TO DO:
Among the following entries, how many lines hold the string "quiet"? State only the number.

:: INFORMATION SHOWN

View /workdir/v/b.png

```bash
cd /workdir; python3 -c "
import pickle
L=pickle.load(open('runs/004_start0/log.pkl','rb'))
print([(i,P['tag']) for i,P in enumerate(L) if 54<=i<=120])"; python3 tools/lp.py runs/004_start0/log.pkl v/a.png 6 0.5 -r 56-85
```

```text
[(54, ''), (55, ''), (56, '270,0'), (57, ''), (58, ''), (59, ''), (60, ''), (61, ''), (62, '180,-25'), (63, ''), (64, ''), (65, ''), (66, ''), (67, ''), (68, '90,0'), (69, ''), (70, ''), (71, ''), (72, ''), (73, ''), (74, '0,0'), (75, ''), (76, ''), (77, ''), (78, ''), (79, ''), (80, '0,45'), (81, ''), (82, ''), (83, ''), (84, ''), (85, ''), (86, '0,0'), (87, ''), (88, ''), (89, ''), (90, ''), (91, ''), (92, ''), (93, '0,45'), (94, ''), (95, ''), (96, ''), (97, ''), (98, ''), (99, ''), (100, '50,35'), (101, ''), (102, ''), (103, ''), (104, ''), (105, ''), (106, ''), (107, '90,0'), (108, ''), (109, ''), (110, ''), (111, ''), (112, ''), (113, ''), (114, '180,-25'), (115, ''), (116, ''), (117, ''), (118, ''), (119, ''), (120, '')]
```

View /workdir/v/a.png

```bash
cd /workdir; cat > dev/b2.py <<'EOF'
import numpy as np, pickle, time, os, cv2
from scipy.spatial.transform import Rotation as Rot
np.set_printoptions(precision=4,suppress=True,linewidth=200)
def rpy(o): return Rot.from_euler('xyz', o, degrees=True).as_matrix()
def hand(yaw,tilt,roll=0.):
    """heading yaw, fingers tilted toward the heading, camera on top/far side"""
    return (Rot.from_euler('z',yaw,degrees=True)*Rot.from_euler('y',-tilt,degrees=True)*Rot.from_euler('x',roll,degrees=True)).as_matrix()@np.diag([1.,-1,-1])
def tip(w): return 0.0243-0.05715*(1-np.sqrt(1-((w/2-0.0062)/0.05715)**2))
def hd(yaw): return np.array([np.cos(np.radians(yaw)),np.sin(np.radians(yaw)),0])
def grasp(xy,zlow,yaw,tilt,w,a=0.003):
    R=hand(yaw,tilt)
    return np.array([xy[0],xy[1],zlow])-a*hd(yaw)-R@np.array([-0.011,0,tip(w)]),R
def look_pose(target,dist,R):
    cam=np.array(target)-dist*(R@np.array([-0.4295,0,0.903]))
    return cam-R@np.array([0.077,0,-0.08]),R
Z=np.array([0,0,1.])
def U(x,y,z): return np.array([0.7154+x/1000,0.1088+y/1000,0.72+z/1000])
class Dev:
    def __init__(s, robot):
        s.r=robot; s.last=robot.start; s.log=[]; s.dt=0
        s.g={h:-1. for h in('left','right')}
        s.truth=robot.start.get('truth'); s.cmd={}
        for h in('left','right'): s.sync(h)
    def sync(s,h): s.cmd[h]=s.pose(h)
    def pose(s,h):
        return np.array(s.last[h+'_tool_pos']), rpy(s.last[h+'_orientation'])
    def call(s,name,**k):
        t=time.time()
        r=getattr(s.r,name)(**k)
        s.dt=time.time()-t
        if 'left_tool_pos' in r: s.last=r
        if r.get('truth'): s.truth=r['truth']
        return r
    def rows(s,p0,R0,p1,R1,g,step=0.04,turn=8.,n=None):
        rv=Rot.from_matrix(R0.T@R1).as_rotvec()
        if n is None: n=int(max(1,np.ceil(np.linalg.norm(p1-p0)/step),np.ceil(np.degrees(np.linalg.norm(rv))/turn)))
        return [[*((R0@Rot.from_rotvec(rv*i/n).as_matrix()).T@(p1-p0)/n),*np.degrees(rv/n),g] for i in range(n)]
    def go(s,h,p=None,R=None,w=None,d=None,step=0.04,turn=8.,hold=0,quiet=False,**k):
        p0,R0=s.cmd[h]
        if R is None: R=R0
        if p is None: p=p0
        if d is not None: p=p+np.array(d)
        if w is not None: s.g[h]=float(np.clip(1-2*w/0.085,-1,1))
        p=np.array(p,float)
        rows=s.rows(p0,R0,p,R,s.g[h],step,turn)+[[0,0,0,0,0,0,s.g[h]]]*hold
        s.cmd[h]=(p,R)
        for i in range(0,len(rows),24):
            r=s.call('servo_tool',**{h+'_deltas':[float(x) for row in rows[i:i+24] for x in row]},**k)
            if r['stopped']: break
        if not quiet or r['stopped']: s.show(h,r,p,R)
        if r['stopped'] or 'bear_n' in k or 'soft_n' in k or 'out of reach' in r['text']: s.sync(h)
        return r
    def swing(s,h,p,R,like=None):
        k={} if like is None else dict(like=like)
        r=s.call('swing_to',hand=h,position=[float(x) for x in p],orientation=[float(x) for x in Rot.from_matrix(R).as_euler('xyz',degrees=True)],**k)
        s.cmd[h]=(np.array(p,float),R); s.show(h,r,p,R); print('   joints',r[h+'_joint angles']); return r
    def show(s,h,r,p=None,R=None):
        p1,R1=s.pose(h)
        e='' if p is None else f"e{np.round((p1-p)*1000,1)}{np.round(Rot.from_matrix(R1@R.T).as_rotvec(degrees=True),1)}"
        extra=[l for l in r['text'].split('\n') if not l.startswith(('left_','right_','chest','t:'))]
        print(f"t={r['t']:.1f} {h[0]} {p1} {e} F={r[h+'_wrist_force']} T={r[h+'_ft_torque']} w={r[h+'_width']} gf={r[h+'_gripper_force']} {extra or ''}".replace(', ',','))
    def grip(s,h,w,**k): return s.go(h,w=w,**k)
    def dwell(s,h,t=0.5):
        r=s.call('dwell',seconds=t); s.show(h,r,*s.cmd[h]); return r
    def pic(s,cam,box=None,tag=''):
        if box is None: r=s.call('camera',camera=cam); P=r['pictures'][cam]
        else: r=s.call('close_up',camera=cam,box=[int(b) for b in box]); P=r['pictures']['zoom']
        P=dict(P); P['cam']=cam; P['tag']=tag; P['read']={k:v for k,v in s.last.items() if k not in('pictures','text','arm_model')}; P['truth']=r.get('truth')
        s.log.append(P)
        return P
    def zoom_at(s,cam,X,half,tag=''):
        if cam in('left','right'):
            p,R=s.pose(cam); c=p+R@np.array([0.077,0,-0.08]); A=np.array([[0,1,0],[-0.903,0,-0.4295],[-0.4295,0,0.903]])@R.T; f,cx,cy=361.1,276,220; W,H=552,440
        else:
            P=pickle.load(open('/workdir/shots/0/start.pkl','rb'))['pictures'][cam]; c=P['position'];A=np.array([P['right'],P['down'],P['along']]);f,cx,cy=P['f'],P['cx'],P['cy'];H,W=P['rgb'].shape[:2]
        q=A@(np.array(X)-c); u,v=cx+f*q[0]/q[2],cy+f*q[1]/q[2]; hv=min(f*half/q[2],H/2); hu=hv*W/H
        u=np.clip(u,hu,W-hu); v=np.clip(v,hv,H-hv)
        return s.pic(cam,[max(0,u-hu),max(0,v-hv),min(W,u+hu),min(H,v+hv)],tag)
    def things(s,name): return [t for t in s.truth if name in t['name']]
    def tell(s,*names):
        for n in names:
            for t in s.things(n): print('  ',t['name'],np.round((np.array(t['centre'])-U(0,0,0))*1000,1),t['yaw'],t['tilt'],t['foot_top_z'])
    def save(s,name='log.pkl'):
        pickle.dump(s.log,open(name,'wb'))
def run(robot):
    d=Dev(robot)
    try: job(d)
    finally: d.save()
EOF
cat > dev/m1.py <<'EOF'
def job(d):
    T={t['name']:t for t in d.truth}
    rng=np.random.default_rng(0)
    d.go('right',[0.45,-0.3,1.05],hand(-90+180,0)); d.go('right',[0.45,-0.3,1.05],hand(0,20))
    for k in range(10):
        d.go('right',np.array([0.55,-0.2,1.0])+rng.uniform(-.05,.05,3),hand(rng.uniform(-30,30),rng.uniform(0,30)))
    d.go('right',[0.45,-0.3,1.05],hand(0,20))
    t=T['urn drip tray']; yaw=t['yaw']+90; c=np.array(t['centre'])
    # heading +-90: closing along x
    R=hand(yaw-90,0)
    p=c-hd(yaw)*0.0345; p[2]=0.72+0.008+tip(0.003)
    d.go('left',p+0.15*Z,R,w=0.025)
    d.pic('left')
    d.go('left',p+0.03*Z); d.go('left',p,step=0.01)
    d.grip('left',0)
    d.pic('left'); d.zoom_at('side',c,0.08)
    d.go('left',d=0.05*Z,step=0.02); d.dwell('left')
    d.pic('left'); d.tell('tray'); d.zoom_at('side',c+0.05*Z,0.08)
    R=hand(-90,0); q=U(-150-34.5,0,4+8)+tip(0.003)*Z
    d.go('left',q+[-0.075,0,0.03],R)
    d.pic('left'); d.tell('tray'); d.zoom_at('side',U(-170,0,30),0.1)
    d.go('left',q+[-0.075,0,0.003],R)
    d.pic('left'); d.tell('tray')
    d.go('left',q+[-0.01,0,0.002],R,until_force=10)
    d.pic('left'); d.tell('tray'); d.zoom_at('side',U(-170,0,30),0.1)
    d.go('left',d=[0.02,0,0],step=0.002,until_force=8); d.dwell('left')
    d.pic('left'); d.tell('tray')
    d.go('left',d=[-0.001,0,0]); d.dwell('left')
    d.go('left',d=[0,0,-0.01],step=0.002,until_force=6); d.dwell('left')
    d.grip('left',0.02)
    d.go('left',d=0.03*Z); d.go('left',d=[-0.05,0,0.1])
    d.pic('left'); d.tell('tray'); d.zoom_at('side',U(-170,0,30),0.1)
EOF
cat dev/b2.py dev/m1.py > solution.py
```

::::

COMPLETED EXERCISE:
2